State will let Kiryas Joel schools reopen if all students and staff are tested for virus – Times Herald-Record

Posted By on November 1, 2020

Chris McKenna,Jon Campbell|Times Herald-Record

Gov. Andrew Cuomo announced modified rules for coronavirus hot spots on Friday that will allow schools serving nearly 15,000 children in the Kiryas Joel area to reopen after all students and staff members have been tested for the virus.

The new rules applied to schools in areas designated as either red or orange zones because of spikes in COVID-19 cases. Kiryas Joel, identified as a red zone on Oct. 6, was downgraded to an orange zone this week after COVID-19 cases subsided, which increased the number of people allowed insidesynagogues but still required that schools be closed.

Most children in the Hasidic community attend religious schools, some of which defied state and county orders to close or declared themselves day care centers in order to stay open. But the orders did force Kiryas Joel's only public school to shut for three weeks, cutting off in-person classes and therapy for its special-needs students, some with severe disabilities.

Isaac Weinberger, whose 10-year-old son has Down Syndrome and attends Kiryas Joel's public school, said Friday that his son has been regressing without the seven hours of daily instruction and therapy that are helping him speak, grasp utensils and do a host of other tasks that don't come easily to him.

The school's staff has managed to provide remote instruction for some students during the closure, but Naftuli needs in-person therapy and has had no schooling at all for three weeks. His father argued the state should adjust its restrictions to accommodate special education or require frequent virus testing if that would enable Naftuli's school to reopen.

"All of us would be happy to get tested every day," Weinberger said.

Cuomo announced that very policy move to reporters an hour later in a conference call.

He said that after discussions with school officials in red and orange zones, his administration is allowing school to reopen but will require every student and employee to test negative for COVID-19 before they return. Once schools reopen, they must test 25 percent of their students and staff each week to monitor for new infections.

"We've been working with them to find ways to keep people safe but allow children to go to school," Cuomo said. "We have an agreement with them on a protocol that I think keeps people safe and allows children to be educated."
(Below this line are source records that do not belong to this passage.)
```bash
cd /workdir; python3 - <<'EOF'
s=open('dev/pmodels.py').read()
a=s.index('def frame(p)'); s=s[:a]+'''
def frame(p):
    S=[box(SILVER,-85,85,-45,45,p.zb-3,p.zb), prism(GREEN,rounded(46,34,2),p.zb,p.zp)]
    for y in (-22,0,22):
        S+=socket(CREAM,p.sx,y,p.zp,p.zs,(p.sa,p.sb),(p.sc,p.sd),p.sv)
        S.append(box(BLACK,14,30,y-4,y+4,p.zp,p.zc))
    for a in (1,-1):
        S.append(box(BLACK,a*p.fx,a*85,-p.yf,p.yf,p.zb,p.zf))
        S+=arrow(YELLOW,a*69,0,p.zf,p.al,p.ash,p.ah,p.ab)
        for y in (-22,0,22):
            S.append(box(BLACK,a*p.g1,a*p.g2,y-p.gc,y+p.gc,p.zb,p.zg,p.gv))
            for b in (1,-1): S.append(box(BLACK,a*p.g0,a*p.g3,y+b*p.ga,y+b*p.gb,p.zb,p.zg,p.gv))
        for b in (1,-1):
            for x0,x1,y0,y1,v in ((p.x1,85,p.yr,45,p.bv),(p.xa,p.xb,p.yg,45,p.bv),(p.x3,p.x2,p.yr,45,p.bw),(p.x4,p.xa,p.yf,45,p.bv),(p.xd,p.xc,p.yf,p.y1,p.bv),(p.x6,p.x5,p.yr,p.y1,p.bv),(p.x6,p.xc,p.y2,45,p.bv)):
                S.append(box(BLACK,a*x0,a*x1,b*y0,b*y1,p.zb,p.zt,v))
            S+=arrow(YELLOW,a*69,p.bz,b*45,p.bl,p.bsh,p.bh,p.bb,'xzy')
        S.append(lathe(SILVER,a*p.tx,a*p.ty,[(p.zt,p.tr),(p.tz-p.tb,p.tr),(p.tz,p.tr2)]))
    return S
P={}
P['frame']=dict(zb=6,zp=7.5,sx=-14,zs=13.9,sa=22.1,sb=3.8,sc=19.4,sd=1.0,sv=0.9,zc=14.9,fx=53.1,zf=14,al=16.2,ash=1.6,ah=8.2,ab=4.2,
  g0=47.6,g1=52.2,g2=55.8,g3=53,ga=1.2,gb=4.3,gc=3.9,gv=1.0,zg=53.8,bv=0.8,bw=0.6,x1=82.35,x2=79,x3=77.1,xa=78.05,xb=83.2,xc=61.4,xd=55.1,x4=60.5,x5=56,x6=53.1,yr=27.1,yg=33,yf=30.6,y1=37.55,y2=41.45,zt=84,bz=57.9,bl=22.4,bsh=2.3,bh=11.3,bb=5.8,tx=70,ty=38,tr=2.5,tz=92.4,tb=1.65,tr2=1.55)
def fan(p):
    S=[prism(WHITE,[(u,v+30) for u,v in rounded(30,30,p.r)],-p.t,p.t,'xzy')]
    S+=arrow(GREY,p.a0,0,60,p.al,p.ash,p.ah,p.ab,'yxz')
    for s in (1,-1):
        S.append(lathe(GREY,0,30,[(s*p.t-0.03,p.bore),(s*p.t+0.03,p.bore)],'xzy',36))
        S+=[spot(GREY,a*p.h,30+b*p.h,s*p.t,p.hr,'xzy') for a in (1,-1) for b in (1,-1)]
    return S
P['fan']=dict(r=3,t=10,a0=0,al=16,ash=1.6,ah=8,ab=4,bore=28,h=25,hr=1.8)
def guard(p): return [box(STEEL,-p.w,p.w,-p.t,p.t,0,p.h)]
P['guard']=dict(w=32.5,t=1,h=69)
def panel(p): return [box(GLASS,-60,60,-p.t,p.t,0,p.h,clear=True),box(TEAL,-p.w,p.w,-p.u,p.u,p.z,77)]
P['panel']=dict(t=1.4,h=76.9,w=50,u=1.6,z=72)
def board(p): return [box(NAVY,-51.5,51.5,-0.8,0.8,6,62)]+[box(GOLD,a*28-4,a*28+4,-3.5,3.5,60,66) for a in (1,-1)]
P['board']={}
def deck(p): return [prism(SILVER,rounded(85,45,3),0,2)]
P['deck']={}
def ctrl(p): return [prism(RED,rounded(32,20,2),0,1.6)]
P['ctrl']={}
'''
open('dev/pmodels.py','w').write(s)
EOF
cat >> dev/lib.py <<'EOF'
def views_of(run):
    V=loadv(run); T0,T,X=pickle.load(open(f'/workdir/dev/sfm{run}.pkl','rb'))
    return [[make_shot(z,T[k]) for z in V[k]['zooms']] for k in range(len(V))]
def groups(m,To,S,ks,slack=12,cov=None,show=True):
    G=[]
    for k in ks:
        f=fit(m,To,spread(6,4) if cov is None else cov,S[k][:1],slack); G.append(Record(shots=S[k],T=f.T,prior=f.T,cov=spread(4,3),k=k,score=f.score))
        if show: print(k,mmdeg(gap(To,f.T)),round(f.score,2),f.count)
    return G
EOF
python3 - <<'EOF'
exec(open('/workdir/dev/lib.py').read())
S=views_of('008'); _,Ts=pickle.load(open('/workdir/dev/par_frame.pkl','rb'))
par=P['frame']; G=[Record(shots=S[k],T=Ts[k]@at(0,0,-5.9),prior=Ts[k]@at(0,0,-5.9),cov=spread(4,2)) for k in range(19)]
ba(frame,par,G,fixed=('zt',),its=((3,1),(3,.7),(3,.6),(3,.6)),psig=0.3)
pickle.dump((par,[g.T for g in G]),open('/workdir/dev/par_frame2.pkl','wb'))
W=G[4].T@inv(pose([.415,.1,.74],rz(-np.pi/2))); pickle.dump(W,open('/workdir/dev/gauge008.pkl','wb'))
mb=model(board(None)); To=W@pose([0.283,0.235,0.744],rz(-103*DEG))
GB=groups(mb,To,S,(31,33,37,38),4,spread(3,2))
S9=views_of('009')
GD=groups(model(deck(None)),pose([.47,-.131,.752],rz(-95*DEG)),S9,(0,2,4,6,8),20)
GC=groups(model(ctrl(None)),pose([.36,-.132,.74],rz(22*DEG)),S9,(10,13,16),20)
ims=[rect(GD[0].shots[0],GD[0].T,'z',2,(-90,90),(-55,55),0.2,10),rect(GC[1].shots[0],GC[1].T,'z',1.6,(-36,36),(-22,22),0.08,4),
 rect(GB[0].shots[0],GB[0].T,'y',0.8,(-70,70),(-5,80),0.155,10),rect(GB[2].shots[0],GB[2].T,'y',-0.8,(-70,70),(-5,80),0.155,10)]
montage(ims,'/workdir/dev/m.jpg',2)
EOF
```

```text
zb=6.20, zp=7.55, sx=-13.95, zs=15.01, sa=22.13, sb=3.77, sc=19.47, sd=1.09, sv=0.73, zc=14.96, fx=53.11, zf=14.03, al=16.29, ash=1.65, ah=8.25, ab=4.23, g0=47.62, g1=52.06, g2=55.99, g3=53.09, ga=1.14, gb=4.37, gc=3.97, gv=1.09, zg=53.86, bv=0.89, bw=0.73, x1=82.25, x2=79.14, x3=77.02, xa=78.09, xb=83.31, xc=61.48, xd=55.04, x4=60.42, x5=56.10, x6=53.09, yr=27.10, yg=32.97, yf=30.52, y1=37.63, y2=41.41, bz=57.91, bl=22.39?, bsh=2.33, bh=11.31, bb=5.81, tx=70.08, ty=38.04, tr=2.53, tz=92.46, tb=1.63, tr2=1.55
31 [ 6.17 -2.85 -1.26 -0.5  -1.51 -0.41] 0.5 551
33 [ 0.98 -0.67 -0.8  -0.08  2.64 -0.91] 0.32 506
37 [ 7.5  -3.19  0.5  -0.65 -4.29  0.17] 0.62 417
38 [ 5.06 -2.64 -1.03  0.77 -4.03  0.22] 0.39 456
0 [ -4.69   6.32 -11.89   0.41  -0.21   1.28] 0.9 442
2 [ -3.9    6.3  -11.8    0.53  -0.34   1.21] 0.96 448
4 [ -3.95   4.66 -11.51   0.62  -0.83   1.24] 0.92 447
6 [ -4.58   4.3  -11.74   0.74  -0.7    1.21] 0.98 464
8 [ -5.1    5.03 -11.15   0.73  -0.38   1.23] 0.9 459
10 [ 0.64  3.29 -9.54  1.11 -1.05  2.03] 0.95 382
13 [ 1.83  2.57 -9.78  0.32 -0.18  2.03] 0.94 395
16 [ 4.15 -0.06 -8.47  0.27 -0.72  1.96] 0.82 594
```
As of Friday, the state had carved out red or orange zones in parts of Orange, Rockland, Steuben and Chemung counties and Brooklyn. It also had designated yellow zones with lighter restrictions in those counties too, plus Broome and Steuben counties and Queens.

The yellow zone drawn around Kiryas Joel has led theMonroe-Woodbury School District to close its North Main Elementary School, which would otherwise have had to test 20 percent of its students and staff every week.

Cuomo said he believes the new testing plan in red and orange zones strikes the right balance between safety and ensuring children can attend school, which has major child-care implications.

The added benefit is getting a greater sense of COVID-19's spread through a community by being able to track cases back to a particular student's household and who they had contact with.

"It will also give us an idea about homes and households in that area," Cuomo said."If a child tests positive, then we can contact trace back to the family."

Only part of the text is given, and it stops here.